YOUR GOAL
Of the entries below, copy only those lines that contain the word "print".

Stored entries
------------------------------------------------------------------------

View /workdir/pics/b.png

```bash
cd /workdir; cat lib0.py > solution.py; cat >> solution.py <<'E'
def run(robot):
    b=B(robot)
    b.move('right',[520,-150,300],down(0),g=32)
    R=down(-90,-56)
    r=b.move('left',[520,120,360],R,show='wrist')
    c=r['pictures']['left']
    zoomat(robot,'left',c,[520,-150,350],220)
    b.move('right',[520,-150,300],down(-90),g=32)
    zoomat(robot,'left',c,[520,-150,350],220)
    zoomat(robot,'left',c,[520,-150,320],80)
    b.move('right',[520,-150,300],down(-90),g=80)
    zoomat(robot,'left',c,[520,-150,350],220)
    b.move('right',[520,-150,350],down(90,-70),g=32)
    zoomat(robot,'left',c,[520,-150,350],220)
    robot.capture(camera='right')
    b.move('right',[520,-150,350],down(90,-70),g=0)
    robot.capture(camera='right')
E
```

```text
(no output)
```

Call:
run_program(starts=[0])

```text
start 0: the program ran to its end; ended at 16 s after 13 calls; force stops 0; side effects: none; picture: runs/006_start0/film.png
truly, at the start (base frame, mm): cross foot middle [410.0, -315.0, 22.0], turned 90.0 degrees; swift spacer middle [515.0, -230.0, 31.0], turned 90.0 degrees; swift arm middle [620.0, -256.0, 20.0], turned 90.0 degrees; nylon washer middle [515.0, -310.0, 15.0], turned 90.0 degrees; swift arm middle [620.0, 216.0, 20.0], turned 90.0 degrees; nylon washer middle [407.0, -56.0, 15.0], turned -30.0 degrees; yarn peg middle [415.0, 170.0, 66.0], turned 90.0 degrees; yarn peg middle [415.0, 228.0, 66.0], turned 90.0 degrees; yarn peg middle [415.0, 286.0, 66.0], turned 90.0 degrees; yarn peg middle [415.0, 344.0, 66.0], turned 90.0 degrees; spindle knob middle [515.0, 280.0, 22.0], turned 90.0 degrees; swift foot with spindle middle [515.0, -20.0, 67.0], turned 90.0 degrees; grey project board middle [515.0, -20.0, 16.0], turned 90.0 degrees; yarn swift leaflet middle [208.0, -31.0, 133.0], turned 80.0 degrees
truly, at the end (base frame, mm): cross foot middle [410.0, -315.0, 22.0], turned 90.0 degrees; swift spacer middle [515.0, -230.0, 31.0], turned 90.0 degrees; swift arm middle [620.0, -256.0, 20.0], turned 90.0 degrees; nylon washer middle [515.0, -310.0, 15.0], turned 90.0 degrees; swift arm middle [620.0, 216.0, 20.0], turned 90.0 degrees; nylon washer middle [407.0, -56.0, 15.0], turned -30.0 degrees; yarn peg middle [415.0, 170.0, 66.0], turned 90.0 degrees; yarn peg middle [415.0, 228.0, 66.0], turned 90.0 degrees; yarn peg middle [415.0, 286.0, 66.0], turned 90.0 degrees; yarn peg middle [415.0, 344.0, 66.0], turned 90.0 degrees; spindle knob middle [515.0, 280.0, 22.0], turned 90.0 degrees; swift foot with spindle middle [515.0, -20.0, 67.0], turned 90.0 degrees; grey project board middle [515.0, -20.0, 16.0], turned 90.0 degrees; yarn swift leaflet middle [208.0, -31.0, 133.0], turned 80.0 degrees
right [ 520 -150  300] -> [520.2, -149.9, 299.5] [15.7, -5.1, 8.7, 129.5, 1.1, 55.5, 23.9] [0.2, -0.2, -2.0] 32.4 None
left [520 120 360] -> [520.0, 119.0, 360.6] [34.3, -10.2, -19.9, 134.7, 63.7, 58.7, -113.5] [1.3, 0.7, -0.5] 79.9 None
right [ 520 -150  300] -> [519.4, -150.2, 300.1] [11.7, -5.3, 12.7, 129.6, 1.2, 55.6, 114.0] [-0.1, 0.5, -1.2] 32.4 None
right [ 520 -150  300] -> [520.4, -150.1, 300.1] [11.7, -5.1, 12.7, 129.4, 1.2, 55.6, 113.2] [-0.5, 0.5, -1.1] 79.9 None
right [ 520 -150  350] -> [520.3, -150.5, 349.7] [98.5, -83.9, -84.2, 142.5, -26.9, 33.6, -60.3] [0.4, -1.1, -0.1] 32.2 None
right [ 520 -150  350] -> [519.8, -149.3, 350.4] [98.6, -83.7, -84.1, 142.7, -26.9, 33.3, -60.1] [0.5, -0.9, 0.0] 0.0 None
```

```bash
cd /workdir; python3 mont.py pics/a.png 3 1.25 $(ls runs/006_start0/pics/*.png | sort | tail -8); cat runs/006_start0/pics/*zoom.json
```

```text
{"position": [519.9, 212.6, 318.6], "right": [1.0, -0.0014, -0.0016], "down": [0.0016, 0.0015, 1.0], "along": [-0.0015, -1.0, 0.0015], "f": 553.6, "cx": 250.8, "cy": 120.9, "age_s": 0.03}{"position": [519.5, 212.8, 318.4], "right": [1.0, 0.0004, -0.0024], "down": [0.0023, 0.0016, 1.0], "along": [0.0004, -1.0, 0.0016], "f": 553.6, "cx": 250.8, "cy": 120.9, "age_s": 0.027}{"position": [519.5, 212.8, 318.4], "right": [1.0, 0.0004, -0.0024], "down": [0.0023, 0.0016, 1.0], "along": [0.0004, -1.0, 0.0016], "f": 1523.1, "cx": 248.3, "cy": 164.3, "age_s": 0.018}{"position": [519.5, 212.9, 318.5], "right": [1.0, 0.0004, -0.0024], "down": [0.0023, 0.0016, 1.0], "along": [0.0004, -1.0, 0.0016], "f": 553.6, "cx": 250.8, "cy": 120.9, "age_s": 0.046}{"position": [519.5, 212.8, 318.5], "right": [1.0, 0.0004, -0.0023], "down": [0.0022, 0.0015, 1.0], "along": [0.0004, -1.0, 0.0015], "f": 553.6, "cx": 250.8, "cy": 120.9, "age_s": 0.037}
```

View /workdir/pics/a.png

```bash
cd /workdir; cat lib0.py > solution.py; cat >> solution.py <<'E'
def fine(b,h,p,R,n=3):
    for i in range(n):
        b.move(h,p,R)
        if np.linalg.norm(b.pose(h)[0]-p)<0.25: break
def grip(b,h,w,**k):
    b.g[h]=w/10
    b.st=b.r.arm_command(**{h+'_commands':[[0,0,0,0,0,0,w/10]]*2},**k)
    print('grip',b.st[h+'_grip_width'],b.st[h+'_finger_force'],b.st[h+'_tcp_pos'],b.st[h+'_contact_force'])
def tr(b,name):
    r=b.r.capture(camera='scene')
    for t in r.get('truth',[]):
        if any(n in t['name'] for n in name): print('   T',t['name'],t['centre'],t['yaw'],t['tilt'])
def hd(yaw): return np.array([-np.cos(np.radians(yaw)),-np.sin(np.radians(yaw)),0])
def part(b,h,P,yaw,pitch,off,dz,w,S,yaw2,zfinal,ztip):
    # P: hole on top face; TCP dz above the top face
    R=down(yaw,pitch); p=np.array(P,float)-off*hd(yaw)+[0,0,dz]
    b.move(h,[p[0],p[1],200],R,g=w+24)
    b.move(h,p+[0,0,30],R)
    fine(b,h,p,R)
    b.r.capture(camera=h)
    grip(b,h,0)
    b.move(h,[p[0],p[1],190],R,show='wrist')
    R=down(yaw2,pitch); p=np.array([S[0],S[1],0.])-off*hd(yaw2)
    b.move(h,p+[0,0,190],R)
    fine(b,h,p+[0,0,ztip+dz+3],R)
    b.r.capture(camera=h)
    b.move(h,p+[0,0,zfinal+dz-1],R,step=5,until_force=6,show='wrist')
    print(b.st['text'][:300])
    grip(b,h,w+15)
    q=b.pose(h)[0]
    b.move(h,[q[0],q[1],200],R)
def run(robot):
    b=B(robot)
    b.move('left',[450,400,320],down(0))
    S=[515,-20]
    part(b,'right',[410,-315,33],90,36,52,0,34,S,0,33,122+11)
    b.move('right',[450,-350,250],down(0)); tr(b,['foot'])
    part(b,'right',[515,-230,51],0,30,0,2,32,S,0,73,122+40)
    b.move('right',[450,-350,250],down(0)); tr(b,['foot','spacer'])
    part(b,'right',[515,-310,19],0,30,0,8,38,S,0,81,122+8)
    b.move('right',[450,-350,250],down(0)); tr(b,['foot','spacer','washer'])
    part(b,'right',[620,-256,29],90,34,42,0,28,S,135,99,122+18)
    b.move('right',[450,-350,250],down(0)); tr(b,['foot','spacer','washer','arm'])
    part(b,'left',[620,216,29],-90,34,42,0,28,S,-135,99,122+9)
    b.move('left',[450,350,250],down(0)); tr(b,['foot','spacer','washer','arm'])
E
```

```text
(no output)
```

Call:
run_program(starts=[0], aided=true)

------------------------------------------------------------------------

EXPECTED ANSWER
    print('grip',b.st[h+'_grip_width'],b.st[h+'_finger_force'],b.st[h+'_tcp_pos'],b.st[h+'_contact_force'])
        if any(n in t['name'] for n in name): print('   T',t['name'],t['centre'],t['yaw'],t['tilt'])
    print(b.st['text'][:300])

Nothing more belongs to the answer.